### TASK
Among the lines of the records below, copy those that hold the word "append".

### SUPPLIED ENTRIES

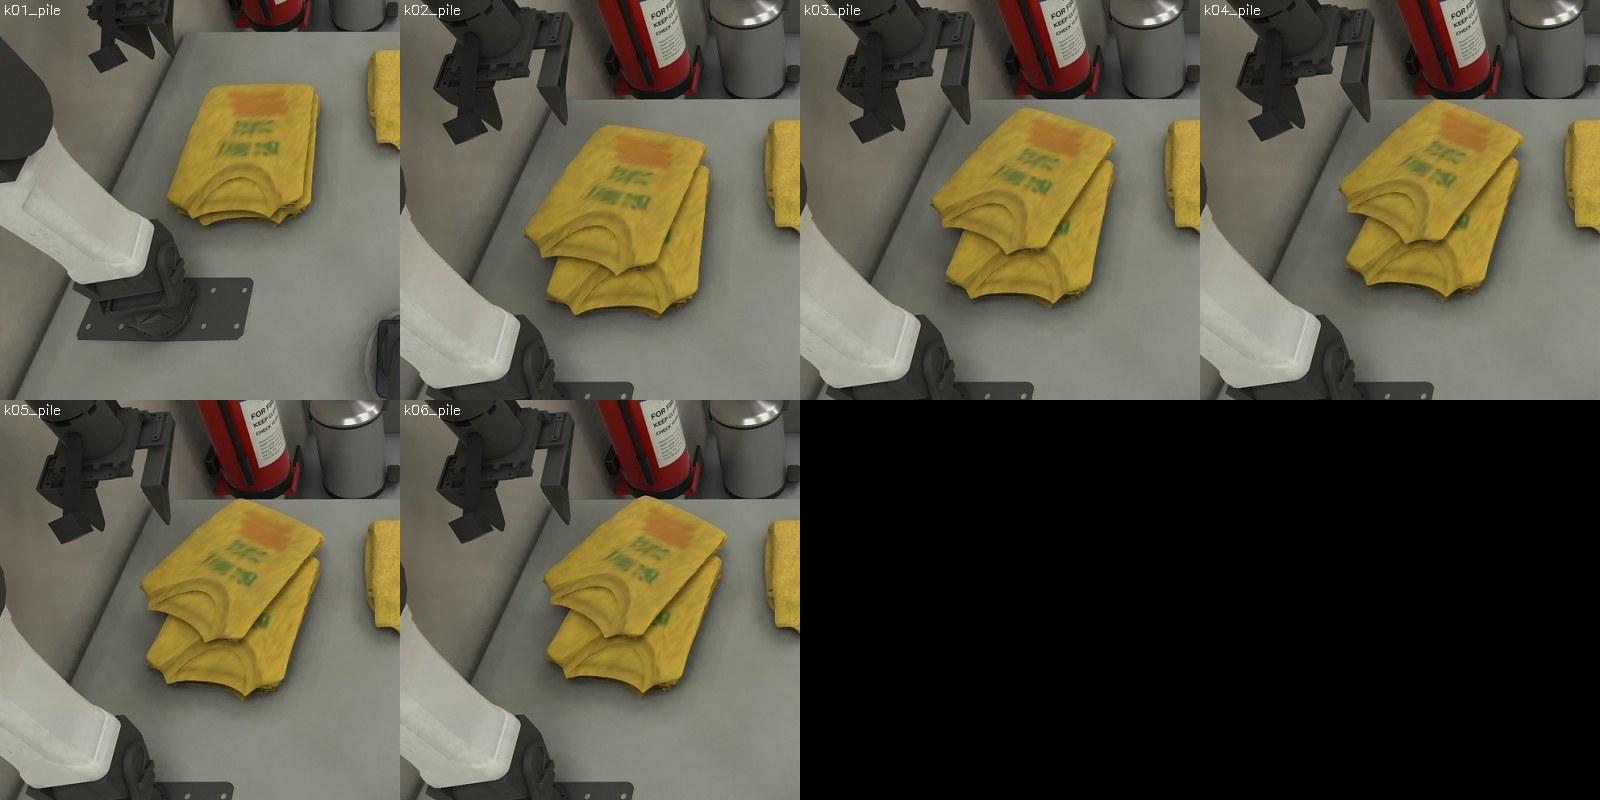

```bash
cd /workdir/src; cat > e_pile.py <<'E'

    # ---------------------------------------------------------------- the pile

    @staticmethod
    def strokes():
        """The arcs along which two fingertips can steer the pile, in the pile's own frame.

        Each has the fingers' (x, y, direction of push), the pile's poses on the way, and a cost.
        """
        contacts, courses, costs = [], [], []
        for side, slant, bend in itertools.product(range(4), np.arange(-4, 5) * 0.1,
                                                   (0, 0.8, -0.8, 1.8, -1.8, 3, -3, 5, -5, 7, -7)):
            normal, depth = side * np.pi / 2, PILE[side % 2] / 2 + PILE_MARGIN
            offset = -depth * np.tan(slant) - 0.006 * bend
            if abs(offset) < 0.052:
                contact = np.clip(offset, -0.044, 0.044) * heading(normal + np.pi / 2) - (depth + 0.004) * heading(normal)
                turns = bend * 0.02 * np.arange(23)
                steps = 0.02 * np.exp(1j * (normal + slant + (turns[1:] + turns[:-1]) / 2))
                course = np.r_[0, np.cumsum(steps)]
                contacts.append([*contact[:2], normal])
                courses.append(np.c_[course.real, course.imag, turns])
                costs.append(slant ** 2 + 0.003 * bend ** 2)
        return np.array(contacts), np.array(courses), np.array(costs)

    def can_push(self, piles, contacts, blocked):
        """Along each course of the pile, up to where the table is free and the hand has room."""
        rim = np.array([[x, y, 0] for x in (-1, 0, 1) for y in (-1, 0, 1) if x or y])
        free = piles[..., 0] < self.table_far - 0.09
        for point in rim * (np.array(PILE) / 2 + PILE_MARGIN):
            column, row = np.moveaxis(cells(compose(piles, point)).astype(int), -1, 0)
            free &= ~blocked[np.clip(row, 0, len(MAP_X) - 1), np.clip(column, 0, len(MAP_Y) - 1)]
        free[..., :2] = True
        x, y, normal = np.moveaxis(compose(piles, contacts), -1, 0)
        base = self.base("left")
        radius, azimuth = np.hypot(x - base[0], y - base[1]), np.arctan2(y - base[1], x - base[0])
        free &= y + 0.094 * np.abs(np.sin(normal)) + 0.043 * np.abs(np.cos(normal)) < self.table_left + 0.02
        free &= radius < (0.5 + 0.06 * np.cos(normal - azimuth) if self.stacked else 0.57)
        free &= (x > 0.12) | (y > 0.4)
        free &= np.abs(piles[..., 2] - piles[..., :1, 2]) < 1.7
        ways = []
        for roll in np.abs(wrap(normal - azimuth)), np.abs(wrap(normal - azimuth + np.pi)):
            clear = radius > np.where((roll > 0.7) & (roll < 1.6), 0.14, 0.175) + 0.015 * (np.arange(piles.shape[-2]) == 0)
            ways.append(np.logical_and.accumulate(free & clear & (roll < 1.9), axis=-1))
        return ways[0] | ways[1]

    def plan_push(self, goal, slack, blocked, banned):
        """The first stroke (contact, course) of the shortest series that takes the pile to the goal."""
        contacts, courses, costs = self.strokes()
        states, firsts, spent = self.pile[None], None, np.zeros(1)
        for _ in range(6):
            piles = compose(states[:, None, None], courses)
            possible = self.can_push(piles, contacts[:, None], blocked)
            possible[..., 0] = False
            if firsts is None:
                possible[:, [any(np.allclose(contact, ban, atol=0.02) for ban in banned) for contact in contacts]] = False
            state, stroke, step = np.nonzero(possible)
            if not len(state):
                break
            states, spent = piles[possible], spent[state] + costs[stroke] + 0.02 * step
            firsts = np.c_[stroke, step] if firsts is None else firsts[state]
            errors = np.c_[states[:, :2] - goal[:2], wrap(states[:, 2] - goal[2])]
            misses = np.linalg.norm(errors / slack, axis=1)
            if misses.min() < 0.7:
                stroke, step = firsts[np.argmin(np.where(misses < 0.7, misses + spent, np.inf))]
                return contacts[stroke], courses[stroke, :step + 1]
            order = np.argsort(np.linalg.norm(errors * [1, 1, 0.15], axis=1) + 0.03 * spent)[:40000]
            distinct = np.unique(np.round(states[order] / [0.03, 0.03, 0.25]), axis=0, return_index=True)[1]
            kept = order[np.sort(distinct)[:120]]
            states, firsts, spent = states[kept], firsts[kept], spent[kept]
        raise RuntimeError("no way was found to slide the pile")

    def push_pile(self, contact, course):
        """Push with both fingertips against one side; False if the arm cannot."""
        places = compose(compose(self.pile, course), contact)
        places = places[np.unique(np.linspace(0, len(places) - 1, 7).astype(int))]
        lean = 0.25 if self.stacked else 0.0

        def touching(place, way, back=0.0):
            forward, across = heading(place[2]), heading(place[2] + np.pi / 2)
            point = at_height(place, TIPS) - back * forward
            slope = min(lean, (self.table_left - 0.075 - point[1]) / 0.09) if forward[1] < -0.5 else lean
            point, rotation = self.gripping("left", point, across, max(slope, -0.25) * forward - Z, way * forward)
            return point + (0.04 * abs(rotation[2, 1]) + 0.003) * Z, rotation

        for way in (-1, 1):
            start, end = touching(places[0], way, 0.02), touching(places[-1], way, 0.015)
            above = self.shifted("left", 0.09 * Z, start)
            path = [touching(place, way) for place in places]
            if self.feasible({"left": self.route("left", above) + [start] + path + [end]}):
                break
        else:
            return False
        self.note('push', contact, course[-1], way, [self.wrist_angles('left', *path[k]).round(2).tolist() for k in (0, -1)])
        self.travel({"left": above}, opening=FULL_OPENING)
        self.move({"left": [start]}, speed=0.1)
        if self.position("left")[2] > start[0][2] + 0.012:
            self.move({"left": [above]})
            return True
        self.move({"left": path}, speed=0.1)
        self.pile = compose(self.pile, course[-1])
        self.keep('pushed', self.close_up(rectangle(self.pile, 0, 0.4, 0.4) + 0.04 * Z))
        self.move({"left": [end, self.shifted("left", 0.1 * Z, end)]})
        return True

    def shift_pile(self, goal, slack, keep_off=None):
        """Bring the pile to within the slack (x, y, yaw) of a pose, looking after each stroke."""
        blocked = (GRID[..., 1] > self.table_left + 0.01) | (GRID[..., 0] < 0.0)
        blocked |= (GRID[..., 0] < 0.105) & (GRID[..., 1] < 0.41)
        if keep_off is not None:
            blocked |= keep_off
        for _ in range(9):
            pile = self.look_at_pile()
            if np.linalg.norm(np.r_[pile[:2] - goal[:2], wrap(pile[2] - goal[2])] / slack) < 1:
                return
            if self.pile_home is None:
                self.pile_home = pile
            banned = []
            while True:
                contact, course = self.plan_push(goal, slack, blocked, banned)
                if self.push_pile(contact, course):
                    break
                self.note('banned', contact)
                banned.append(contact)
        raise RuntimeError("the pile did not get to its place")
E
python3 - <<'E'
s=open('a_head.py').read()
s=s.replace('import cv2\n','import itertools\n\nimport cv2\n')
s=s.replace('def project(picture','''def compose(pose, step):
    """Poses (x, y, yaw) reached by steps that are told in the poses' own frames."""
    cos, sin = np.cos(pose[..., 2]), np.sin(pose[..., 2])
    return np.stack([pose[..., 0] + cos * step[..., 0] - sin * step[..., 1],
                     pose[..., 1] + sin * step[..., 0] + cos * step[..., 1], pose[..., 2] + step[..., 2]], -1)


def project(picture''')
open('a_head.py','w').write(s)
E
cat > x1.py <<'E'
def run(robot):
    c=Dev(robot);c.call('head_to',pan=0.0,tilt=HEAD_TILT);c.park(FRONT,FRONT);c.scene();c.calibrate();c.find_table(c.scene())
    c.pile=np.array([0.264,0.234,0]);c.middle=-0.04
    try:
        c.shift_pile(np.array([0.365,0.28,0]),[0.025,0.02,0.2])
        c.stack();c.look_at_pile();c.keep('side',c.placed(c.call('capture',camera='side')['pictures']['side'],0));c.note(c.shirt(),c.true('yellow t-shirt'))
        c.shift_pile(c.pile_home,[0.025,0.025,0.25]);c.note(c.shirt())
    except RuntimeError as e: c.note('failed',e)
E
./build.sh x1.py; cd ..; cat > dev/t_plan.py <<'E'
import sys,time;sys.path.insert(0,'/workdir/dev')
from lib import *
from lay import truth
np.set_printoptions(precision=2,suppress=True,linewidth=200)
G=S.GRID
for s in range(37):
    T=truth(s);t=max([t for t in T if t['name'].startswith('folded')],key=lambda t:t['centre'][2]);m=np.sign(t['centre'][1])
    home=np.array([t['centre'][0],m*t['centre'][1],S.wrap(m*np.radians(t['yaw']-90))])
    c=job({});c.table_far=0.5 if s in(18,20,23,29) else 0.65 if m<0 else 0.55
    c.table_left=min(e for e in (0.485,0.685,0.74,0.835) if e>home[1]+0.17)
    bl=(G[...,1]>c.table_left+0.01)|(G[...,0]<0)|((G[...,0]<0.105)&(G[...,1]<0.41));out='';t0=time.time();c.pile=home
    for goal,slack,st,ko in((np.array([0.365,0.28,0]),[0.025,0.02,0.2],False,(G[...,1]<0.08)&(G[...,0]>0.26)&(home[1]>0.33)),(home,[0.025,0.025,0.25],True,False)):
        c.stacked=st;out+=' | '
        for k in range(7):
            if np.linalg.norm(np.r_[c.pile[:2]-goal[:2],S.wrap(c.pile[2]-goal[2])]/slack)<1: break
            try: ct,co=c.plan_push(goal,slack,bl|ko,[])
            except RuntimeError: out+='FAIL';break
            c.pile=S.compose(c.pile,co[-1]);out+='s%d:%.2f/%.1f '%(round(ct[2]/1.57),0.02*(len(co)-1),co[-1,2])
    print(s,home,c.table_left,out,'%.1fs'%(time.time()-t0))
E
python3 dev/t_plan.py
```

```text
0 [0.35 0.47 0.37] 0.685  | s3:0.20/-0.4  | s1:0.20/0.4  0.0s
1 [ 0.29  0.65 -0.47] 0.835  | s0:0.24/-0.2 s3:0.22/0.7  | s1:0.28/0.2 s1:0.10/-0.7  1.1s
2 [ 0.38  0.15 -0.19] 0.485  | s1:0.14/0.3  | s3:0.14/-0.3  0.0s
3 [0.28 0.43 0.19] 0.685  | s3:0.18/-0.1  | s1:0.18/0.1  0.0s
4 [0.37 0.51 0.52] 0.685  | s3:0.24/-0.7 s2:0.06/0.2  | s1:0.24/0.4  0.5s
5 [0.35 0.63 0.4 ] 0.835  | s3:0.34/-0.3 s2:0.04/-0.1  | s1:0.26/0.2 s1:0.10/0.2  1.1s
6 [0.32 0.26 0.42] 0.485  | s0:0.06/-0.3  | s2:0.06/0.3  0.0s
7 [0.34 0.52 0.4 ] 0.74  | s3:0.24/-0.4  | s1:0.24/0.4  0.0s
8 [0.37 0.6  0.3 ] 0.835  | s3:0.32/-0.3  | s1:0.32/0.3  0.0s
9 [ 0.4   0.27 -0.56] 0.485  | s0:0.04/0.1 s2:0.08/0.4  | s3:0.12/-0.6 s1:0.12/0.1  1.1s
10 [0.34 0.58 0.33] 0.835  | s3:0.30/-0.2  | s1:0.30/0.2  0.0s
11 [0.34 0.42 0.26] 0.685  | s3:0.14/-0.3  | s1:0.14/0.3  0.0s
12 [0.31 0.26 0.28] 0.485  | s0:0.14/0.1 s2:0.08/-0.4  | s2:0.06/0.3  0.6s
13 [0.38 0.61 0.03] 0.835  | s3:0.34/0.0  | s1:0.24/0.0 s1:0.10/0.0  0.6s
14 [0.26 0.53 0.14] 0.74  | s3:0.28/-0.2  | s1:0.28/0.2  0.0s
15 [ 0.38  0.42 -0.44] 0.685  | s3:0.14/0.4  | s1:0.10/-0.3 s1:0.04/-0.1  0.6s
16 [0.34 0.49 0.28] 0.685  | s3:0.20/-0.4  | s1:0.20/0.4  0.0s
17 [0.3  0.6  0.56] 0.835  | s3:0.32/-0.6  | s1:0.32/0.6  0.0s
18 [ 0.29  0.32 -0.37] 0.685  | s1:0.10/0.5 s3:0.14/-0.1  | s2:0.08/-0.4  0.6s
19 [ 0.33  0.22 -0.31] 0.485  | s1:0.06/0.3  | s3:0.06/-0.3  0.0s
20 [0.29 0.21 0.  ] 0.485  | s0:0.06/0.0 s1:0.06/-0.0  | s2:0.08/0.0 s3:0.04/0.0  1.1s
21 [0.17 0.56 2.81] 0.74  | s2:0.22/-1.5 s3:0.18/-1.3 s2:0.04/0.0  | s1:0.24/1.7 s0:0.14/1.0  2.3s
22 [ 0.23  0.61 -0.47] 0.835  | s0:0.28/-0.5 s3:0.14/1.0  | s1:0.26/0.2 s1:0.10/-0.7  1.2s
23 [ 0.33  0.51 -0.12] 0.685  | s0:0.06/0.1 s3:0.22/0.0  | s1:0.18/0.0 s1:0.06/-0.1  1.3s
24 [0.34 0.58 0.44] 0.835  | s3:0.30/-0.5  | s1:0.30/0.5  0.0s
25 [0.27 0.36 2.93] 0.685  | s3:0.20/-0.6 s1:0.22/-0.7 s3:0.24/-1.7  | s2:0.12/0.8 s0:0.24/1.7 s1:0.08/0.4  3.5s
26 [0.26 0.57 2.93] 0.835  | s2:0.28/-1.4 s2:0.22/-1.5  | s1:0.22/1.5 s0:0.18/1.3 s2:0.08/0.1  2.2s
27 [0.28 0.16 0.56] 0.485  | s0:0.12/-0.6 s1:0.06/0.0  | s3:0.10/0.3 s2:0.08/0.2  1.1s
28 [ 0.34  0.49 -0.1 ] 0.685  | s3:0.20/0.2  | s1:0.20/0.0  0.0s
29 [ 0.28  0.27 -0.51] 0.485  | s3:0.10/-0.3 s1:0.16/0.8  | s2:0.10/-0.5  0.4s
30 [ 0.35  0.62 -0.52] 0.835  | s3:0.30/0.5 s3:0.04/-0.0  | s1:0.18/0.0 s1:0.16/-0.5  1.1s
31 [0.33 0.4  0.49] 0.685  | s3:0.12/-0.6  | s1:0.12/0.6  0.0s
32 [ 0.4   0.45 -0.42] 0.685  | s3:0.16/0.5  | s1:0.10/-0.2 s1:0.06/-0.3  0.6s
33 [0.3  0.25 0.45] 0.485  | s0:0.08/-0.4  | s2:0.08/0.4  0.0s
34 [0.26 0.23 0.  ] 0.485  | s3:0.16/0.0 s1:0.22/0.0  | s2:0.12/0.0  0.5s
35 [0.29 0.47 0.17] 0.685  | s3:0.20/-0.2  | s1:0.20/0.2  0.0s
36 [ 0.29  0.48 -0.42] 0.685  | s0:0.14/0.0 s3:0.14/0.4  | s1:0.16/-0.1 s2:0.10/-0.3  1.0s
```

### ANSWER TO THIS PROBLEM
                contacts.append([*contact[:2], normal])
                courses.append(np.c_[course.real, course.imag, turns])
                costs.append(slant ** 2 + 0.003 * bend ** 2)
            ways.append(np.logical_and.accumulate(free & clear & (roll < 1.9), axis=-1))
                banned.append(contact)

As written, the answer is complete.